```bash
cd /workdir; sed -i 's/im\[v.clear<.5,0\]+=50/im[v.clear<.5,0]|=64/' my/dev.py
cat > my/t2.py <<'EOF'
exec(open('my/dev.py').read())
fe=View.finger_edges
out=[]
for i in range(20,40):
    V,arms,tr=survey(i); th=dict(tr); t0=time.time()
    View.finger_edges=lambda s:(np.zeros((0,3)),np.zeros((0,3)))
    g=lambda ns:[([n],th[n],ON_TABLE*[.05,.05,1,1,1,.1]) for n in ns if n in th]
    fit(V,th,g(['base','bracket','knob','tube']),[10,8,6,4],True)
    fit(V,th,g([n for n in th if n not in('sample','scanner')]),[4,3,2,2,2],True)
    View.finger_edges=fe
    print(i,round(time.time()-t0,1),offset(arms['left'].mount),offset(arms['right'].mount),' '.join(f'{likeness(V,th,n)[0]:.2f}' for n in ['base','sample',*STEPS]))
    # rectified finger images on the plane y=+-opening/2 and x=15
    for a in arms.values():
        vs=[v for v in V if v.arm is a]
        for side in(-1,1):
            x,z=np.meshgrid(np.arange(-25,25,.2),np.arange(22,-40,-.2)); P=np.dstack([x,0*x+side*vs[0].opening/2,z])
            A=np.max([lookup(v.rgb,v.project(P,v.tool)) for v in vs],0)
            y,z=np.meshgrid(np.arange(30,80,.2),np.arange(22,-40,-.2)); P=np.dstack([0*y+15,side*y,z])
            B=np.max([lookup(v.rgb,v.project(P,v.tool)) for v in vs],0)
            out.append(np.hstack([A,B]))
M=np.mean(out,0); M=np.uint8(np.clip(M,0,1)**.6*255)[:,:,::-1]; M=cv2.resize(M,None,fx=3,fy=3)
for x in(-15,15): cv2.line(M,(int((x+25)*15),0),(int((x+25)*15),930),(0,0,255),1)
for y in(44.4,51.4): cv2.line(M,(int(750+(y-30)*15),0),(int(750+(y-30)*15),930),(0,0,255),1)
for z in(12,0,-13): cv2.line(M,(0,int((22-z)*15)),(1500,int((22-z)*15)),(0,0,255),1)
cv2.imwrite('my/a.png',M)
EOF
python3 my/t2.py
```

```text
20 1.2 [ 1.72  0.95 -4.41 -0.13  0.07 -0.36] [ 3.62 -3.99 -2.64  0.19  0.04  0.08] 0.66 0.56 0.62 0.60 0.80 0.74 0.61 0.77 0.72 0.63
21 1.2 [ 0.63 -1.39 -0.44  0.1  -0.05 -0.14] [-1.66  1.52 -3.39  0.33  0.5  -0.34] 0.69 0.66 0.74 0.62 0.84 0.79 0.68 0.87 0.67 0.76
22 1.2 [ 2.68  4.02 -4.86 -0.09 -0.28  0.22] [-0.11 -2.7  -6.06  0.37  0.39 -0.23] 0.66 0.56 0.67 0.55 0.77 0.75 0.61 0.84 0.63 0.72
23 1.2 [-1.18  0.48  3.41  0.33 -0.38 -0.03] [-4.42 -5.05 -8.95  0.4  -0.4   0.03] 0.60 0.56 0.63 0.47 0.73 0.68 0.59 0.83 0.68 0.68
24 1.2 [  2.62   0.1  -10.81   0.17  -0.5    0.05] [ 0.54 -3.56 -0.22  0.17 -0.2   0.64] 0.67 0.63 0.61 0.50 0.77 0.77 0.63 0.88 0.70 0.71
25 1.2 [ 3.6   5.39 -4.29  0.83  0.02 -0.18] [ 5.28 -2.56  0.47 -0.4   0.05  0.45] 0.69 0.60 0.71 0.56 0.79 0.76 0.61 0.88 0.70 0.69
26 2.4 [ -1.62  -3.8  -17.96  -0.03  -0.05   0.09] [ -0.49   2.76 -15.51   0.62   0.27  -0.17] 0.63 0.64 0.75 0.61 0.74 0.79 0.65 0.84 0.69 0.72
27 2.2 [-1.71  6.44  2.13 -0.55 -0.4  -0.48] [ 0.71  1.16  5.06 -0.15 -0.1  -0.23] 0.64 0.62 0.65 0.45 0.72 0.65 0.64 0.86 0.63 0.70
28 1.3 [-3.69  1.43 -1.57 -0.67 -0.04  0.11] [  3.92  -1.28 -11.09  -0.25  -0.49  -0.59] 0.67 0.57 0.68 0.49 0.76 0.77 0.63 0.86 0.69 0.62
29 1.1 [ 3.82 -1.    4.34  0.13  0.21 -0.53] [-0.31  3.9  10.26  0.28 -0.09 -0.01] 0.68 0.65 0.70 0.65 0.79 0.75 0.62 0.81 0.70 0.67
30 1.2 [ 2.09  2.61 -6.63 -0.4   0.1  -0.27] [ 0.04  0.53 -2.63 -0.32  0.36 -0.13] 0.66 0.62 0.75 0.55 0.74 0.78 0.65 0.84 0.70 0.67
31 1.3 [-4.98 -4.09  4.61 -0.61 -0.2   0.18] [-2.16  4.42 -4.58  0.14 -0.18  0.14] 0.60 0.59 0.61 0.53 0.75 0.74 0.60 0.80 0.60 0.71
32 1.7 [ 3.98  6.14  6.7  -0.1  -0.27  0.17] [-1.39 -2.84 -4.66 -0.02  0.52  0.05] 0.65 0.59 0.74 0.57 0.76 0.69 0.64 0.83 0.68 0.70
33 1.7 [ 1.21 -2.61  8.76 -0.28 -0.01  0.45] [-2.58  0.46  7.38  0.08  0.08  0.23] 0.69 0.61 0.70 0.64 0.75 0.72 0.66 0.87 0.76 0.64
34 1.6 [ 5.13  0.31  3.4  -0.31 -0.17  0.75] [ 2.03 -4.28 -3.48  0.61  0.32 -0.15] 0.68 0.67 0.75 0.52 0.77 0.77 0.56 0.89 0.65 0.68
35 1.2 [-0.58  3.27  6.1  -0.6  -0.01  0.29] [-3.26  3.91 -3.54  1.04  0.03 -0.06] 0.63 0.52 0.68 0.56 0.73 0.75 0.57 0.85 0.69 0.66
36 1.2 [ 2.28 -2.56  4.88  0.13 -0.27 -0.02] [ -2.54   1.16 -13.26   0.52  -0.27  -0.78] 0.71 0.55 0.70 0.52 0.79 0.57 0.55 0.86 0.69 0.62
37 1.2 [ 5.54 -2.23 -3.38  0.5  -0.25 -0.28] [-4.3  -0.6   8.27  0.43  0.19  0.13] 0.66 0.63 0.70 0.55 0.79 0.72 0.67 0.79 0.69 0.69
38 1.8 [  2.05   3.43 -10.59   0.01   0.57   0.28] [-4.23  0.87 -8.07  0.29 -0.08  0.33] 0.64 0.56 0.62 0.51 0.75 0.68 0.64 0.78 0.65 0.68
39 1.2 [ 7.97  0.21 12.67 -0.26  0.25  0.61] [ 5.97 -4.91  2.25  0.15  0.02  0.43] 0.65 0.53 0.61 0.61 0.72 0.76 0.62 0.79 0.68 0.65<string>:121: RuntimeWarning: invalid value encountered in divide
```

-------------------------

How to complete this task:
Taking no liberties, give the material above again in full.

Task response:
```bash
cd /workdir; sed -i 's/im\[v.clear<.5,0\]+=50/im[v.clear<.5,0]|=64/' my/dev.py
cat > my/t2.py <<'EOF'
exec(open('my/dev.py').read())
fe=View.finger_edges
out=[]
for i in range(20,40):
    V,arms,tr=survey(i); th=dict(tr); t0=time.time()
    View.finger_edges=lambda s:(np.zeros((0,3)),np.zeros((0,3)))
    g=lambda ns:[([n],th[n],ON_TABLE*[.05,.05,1,1,1,.1]) for n in ns if n in th]
    fit(V,th,g(['base','bracket','knob','tube']),[10,8,6,4],True)
    fit(V,th,g([n for n in th if n not in('sample','scanner')]),[4,3,2,2,2],True)
    View.finger_edges=fe
    print(i,round(time.time()-t0,1),offset(arms['left'].mount),offset(arms['right'].mount),' '.join(f'{likeness(V,th,n)[0]:.2f}' for n in ['base','sample',*STEPS]))
    # rectified finger images on the plane y=+-opening/2 and x=15
    for a in arms.values():
        vs=[v for v in V if v.arm is a]
        for side in(-1,1):
            x,z=np.meshgrid(np.arange(-25,25,.2),np.arange(22,-40,-.2)); P=np.dstack([x,0*x+side*vs[0].opening/2,z])
            A=np.max([lookup(v.rgb,v.project(P,v.tool)) for v in vs],0)
            y,z=np.meshgrid(np.arange(30,80,.2),np.arange(22,-40,-.2)); P=np.dstack([0*y+15,side*y,z])
            B=np.max([lookup(v.rgb,v.project(P,v.tool)) for v in vs],0)
            out.append(np.hstack([A,B]))
M=np.mean(out,0); M=np.uint8(np.clip(M,0,1)**.6*255)[:,:,::-1]; M=cv2.resize(M,None,fx=3,fy=3)
for x in(-15,15): cv2.line(M,(int((x+25)*15),0),(int((x+25)*15),930),(0,0,255),1)
for y in(44.4,51.4): cv2.line(M,(int(750+(y-30)*15),0),(int(750+(y-30)*15),930),(0,0,255),1)
for z in(12,0,-13): cv2.line(M,(0,int((22-z)*15)),(1500,int((22-z)*15)),(0,0,255),1)
cv2.imwrite('my/a.png',M)
EOF
python3 my/t2.py
```

```text
20 1.2 [ 1.72  0.95 -4.41 -0.13  0.07 -0.36] [ 3.62 -3.99 -2.64  0.19  0.04  0.08] 0.66 0.56 0.62 0.60 0.80 0.74 0.61 0.77 0.72 0.63
21 1.2 [ 0.63 -1.39 -0.44  0.1  -0.05 -0.14] [-1.66  1.52 -3.39  0.33  0.5  -0.34] 0.69 0.66 0.74 0.62 0.84 0.79 0.68 0.87 0.67 0.76
22 1.2 [ 2.68  4.02 -4.86 -0.09 -0.28  0.22] [-0.11 -2.7  -6.06  0.37  0.39 -0.23] 0.66 0.56 0.67 0.55 0.77 0.75 0.61 0.84 0.63 0.72
23 1.2 [-1.18  0.48  3.41  0.33 -0.38 -0.03] [-4.42 -5.05 -8.95  0.4  -0.4   0.03] 0.60 0.56 0.63 0.47 0.73 0.68 0.59 0.83 0.68 0.68
24 1.2 [  2.62   0.1  -10.81   0.17  -0.5    0.05] [ 0.54 -3.56 -0.22  0.17 -0.2   0.64] 0.67 0.63 0.61 0.50 0.77 0.77 0.63 0.88 0.70 0.71
25 1.2 [ 3.6   5.39 -4.29  0.83  0.02 -0.18] [ 5.28 -2.56  0.47 -0.4   0.05  0.45] 0.69 0.60 0.71 0.56 0.79 0.76 0.61 0.88 0.70 0.69
26 2.4 [ -1.62  -3.8  -17.96  -0.03  -0.05   0.09] [ -0.49   2.76 -15.51   0.62   0.27  -0.17] 0.63 0.64 0.75 0.61 0.74 0.79 0.65 0.84 0.69 0.72
27 2.2 [-1.71  6.44  2.13 -0.55 -0.4  -0.48] [ 0.71  1.16  5.06 -0.15 -0.1  -0.23] 0.64 0.62 0.65 0.45 0.72 0.65 0.64 0.86 0.63 0.70
28 1.3 [-3.69  1.43 -1.57 -0.67 -0.04  0.11] [  3.92  -1.28 -11.09  -0.25  -0.49  -0.59] 0.67 0.57 0.68 0.49 0.76 0.77 0.63 0.86 0.69 0.62
29 1.1 [ 3.82 -1.    4.34  0.13  0.21 -0.53] [-0.31  3.9  10.26  0.28 -0.09 -0.01] 0.68 0.65 0.70 0.65 0.79 0.75 0.62 0.81 0.70 0.67
30 1.2 [ 2.09  2.61 -6.63 -0.4   0.1  -0.27] [ 0.04  0.53 -2.63 -0.32  0.36 -0.13] 0.66 0.62 0.75 0.55 0.74 0.78 0.65 0.84 0.70 0.67
31 1.3 [-4.98 -4.09  4.61 -0.61 -0.2   0.18] [-2.16  4.42 -4.58  0.14 -0.18  0.14] 0.60 0.59 0.61 0.53 0.75 0.74 0.60 0.80 0.60 0.71
32 1.7 [ 3.98  6.14  6.7  -0.1  -0.27  0.17] [-1.39 -2.84 -4.66 -0.02  0.52  0.05] 0.65 0.59 0.74 0.57 0.76 0.69 0.64 0.83 0.68 0.70
33 1.7 [ 1.21 -2.61  8.76 -0.28 -0.01  0.45] [-2.58  0.46  7.38  0.08  0.08  0.23] 0.69 0.61 0.70 0.64 0.75 0.72 0.66 0.87 0.76 0.64
34 1.6 [ 5.13  0.31  3.4  -0.31 -0.17  0.75] [ 2.03 -4.28 -3.48  0.61  0.32 -0.15] 0.68 0.67 0.75 0.52 0.77 0.77 0.56 0.89 0.65 0.68
35 1.2 [-0.58  3.27  6.1  -0.6  -0.01  0.29] [-3.26  3.91 -3.54  1.04  0.03 -0.06] 0.63 0.52 0.68 0.56 0.73 0.75 0.57 0.85 0.69 0.66
36 1.2 [ 2.28 -2.56  4.88  0.13 -0.27 -0.02] [ -2.54   1.16 -13.26   0.52  -0.27  -0.78] 0.71 0.55 0.70 0.52 0.79 0.57 0.55 0.86 0.69 0.62
37 1.2 [ 5.54 -2.23 -3.38  0.5  -0.25 -0.28] [-4.3  -0.6   8.27  0.43  0.19  0.13] 0.66 0.63 0.70 0.55 0.79 0.72 0.67 0.79 0.69 0.69
38 1.8 [  2.05   3.43 -10.59   0.01   0.57   0.28] [-4.23  0.87 -8.07  0.29 -0.08  0.33] 0.64 0.56 0.62 0.51 0.75 0.68 0.64 0.78 0.65 0.68
39 1.2 [ 7.97  0.21 12.67 -0.26  0.25  0.61] [ 5.97 -4.91  2.25  0.15  0.02  0.43] 0.65 0.53 0.61 0.61 0.72 0.76 0.62 0.79 0.68 0.65<string>:121: RuntimeWarning: invalid value encountered in divide
```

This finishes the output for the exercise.